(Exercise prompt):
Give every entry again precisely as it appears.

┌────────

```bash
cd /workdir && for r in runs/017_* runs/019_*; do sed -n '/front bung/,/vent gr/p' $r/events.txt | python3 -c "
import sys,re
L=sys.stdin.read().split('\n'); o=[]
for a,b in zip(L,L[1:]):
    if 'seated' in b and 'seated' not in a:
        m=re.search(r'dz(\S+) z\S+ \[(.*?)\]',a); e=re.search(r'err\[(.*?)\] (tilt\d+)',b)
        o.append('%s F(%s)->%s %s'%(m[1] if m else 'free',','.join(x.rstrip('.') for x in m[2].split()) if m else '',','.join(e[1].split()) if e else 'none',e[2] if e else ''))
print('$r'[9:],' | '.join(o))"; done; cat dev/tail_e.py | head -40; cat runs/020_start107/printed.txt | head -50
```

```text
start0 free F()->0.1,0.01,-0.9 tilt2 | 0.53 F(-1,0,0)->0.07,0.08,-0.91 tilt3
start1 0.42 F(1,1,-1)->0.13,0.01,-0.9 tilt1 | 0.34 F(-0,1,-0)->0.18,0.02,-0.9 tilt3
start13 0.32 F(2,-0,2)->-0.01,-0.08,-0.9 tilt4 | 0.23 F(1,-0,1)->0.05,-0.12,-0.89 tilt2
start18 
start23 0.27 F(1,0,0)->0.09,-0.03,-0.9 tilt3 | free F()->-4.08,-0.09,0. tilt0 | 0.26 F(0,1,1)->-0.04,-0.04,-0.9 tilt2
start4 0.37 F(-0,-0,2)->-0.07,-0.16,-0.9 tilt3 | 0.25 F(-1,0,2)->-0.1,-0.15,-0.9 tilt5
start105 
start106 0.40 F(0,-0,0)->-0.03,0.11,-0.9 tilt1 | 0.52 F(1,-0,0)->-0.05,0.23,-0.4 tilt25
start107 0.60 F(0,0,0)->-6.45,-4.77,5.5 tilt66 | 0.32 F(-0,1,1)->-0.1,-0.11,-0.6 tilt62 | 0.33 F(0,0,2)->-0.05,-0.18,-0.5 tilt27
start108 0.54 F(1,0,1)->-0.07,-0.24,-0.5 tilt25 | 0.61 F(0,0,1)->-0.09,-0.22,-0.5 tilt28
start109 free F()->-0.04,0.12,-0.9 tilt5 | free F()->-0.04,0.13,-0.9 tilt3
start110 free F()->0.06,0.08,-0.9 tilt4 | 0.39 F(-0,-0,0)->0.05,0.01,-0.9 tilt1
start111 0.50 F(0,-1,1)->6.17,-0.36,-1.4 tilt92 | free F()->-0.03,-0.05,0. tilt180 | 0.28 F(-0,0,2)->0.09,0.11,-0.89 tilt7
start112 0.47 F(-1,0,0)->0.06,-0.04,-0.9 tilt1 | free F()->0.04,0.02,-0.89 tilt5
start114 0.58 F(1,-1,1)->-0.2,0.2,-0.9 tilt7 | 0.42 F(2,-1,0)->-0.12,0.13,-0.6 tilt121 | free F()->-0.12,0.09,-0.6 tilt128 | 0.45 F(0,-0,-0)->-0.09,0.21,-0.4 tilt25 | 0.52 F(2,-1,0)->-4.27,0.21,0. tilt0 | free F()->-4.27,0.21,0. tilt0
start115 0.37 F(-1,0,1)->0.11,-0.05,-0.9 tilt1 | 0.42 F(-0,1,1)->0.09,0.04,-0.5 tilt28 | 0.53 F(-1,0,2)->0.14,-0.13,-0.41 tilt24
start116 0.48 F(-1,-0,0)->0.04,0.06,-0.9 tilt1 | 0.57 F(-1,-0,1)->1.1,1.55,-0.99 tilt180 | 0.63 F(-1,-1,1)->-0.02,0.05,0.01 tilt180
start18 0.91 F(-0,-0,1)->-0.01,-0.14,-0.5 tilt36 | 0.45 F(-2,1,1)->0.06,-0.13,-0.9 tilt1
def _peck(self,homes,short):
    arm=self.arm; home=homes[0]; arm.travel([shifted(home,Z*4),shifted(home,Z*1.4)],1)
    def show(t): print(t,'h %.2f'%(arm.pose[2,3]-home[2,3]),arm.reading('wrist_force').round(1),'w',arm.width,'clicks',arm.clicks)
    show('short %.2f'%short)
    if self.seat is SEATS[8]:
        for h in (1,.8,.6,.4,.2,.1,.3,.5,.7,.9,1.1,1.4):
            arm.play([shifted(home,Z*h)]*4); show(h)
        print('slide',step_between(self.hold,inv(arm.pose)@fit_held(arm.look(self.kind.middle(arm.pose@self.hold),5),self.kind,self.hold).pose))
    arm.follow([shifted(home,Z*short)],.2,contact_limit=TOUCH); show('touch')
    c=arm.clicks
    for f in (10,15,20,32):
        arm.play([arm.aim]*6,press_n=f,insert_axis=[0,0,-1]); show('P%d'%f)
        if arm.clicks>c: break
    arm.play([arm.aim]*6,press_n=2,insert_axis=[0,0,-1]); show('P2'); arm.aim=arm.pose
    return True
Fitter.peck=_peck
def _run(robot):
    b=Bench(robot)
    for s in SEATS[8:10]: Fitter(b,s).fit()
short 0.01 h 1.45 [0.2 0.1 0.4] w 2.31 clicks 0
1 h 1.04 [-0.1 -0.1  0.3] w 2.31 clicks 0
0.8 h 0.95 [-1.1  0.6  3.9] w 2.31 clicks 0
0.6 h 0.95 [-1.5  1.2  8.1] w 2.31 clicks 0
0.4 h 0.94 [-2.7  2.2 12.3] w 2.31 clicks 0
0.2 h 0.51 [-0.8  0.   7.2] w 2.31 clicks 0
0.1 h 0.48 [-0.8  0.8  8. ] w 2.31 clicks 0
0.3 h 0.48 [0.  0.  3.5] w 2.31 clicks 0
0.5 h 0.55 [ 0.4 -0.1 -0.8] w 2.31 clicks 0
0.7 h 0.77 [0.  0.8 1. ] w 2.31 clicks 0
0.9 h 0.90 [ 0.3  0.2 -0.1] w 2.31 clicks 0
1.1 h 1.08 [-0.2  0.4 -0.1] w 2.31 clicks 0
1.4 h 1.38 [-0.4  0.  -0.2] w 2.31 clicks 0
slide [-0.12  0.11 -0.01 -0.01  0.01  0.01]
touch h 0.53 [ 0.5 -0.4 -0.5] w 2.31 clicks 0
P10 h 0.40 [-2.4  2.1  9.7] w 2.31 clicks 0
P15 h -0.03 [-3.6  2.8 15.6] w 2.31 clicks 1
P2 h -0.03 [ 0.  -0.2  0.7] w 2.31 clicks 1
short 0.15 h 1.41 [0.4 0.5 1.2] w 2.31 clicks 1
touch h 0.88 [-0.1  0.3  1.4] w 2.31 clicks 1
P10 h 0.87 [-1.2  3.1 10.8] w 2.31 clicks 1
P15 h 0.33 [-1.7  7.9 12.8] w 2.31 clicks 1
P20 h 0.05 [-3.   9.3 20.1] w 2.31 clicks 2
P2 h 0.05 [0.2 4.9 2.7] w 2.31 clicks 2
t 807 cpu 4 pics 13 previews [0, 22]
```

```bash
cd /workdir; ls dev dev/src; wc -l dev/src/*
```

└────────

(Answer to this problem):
```bash
cd /workdir && for r in runs/017_* runs/019_*; do sed -n '/front bung/,/vent gr/p' $r/events.txt | python3 -c "
import sys,re
L=sys.stdin.read().split('\n'); o=[]
for a,b in zip(L,L[1:]):
    if 'seated' in b and 'seated' not in a:
        m=re.search(r'dz(\S+) z\S+ \[(.*?)\]',a); e=re.search(r'err\[(.*?)\] (tilt\d+)',b)
        o.append('%s F(%s)->%s %s'%(m[1] if m else 'free',','.join(x.rstrip('.') for x in m[2].split()) if m else '',','.join(e[1].split()) if e else 'none',e[2] if e else ''))
print('$r'[9:],' | '.join(o))"; done; cat dev/tail_e.py | head -40; cat runs/020_start107/printed.txt | head -50
```

```text
start0 free F()->0.1,0.01,-0.9 tilt2 | 0.53 F(-1,0,0)->0.07,0.08,-0.91 tilt3
start1 0.42 F(1,1,-1)->0.13,0.01,-0.9 tilt1 | 0.34 F(-0,1,-0)->0.18,0.02,-0.9 tilt3
start13 0.32 F(2,-0,2)->-0.01,-0.08,-0.9 tilt4 | 0.23 F(1,-0,1)->0.05,-0.12,-0.89 tilt2
start18 
start23 0.27 F(1,0,0)->0.09,-0.03,-0.9 tilt3 | free F()->-4.08,-0.09,0. tilt0 | 0.26 F(0,1,1)->-0.04,-0.04,-0.9 tilt2
start4 0.37 F(-0,-0,2)->-0.07,-0.16,-0.9 tilt3 | 0.25 F(-1,0,2)->-0.1,-0.15,-0.9 tilt5
start105 
start106 0.40 F(0,-0,0)->-0.03,0.11,-0.9 tilt1 | 0.52 F(1,-0,0)->-0.05,0.23,-0.4 tilt25
start107 0.60 F(0,0,0)->-6.45,-4.77,5.5 tilt66 | 0.32 F(-0,1,1)->-0.1,-0.11,-0.6 tilt62 | 0.33 F(0,0,2)->-0.05,-0.18,-0.5 tilt27
start108 0.54 F(1,0,1)->-0.07,-0.24,-0.5 tilt25 | 0.61 F(0,0,1)->-0.09,-0.22,-0.5 tilt28
start109 free F()->-0.04,0.12,-0.9 tilt5 | free F()->-0.04,0.13,-0.9 tilt3
start110 free F()->0.06,0.08,-0.9 tilt4 | 0.39 F(-0,-0,0)->0.05,0.01,-0.9 tilt1
start111 0.50 F(0,-1,1)->6.17,-0.36,-1.4 tilt92 | free F()->-0.03,-0.05,0. tilt180 | 0.28 F(-0,0,2)->0.09,0.11,-0.89 tilt7
start112 0.47 F(-1,0,0)->0.06,-0.04,-0.9 tilt1 | free F()->0.04,0.02,-0.89 tilt5
start114 0.58 F(1,-1,1)->-0.2,0.2,-0.9 tilt7 | 0.42 F(2,-1,0)->-0.12,0.13,-0.6 tilt121 | free F()->-0.12,0.09,-0.6 tilt128 | 0.45 F(0,-0,-0)->-0.09,0.21,-0.4 tilt25 | 0.52 F(2,-1,0)->-4.27,0.21,0. tilt0 | free F()->-4.27,0.21,0. tilt0
start115 0.37 F(-1,0,1)->0.11,-0.05,-0.9 tilt1 | 0.42 F(-0,1,1)->0.09,0.04,-0.5 tilt28 | 0.53 F(-1,0,2)->0.14,-0.13,-0.41 tilt24
start116 0.48 F(-1,-0,0)->0.04,0.06,-0.9 tilt1 | 0.57 F(-1,-0,1)->1.1,1.55,-0.99 tilt180 | 0.63 F(-1,-1,1)->-0.02,0.05,0.01 tilt180
start18 0.91 F(-0,-0,1)->-0.01,-0.14,-0.5 tilt36 | 0.45 F(-2,1,1)->0.06,-0.13,-0.9 tilt1
def _peck(self,homes,short):
    arm=self.arm; home=homes[0]; arm.travel([shifted(home,Z*4),shifted(home,Z*1.4)],1)
    def show(t): print(t,'h %.2f'%(arm.pose[2,3]-home[2,3]),arm.reading('wrist_force').round(1),'w',arm.width,'clicks',arm.clicks)
    show('short %.2f'%short)
    if self.seat is SEATS[8]:
        for h in (1,.8,.6,.4,.2,.1,.3,.5,.7,.9,1.1,1.4):
            arm.play([shifted(home,Z*h)]*4); show(h)
        print('slide',step_between(self.hold,inv(arm.pose)@fit_held(arm.look(self.kind.middle(arm.pose@self.hold),5),self.kind,self.hold).pose))
    arm.follow([shifted(home,Z*short)],.2,contact_limit=TOUCH); show('touch')
    c=arm.clicks
    for f in (10,15,20,32):
        arm.play([arm.aim]*6,press_n=f,insert_axis=[0,0,-1]); show('P%d'%f)
        if arm.clicks>c: break
    arm.play([arm.aim]*6,press_n=2,insert_axis=[0,0,-1]); show('P2'); arm.aim=arm.pose
    return True
Fitter.peck=_peck
def _run(robot):
    b=Bench(robot)
    for s in SEATS[8:10]: Fitter(b,s).fit()
short 0.01 h 1.45 [0.2 0.1 0.4] w 2.31 clicks 0
1 h 1.04 [-0.1 -0.1  0.3] w 2.31 clicks 0
0.8 h 0.95 [-1.1  0.6  3.9] w 2.31 clicks 0
0.6 h 0.95 [-1.5  1.2  8.1] w 2.31 clicks 0
0.4 h 0.94 [-2.7  2.2 12.3] w 2.31 clicks 0
0.2 h 0.51 [-0.8  0.   7.2] w 2.31 clicks 0
0.1 h 0.48 [-0.8  0.8  8. ] w 2.31 clicks 0
0.3 h 0.48 [0.  0.  3.5] w 2.31 clicks 0
0.5 h 0.55 [ 0.4 -0.1 -0.8] w 2.31 clicks 0
0.7 h 0.77 [0.  0.8 1. ] w 2.31 clicks 0
0.9 h 0.90 [ 0.3  0.2 -0.1] w 2.31 clicks 0
1.1 h 1.08 [-0.2  0.4 -0.1] w 2.31 clicks 0
1.4 h 1.38 [-0.4  0.  -0.2] w 2.31 clicks 0
slide [-0.12  0.11 -0.01 -0.01  0.01  0.01]
touch h 0.53 [ 0.5 -0.4 -0.5] w 2.31 clicks 0
P10 h 0.40 [-2.4  2.1  9.7] w 2.31 clicks 0
P15 h -0.03 [-3.6  2.8 15.6] w 2.31 clicks 1
P2 h -0.03 [ 0.  -0.2  0.7] w 2.31 clicks 1
short 0.15 h 1.41 [0.4 0.5 1.2] w 2.31 clicks 1
touch h 0.88 [-0.1  0.3  1.4] w 2.31 clicks 1
P10 h 0.87 [-1.2  3.1 10.8] w 2.31 clicks 1
P15 h 0.33 [-1.7  7.9 12.8] w 2.31 clicks 1
P20 h 0.05 [-3.   9.3 20.1] w 2.31 clicks 2
P2 h 0.05 [0.2 4.9 2.7] w 2.31 clicks 2
t 807 cpu 4 pics 13 previews [0, 22]
```

```bash
cd /workdir; ls dev dev/src; wc -l dev/src/*
```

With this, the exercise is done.